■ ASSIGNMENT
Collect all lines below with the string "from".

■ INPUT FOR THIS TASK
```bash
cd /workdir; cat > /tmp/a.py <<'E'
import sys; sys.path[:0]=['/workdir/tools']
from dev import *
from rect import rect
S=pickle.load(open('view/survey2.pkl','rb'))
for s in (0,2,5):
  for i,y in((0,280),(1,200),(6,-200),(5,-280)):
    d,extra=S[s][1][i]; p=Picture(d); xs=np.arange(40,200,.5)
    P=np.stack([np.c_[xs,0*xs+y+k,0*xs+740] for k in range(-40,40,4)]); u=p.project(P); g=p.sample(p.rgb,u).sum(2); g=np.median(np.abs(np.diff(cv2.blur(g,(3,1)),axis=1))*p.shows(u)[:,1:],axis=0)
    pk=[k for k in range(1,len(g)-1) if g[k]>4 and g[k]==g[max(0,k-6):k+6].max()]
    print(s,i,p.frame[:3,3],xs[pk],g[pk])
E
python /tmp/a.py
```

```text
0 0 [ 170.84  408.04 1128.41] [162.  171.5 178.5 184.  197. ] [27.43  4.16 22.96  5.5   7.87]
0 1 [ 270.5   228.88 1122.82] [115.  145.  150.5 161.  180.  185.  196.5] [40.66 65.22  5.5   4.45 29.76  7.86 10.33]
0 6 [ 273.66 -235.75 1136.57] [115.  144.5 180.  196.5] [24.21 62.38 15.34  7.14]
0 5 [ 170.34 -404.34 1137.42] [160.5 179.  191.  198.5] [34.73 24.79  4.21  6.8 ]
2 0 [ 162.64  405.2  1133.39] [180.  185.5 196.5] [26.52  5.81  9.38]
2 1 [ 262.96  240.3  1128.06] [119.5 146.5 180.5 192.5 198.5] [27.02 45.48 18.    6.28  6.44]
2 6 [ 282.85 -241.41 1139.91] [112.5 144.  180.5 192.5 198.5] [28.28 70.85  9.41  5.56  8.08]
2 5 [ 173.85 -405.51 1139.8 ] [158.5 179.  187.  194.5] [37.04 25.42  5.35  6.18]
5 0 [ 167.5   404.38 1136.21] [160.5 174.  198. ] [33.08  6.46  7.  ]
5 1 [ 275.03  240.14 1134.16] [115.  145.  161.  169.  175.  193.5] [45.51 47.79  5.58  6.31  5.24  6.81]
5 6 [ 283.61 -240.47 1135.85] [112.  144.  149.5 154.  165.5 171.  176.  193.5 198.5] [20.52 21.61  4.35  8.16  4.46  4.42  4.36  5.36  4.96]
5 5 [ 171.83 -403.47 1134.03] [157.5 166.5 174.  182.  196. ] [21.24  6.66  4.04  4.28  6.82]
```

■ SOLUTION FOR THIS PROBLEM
from dev import *
from rect import rect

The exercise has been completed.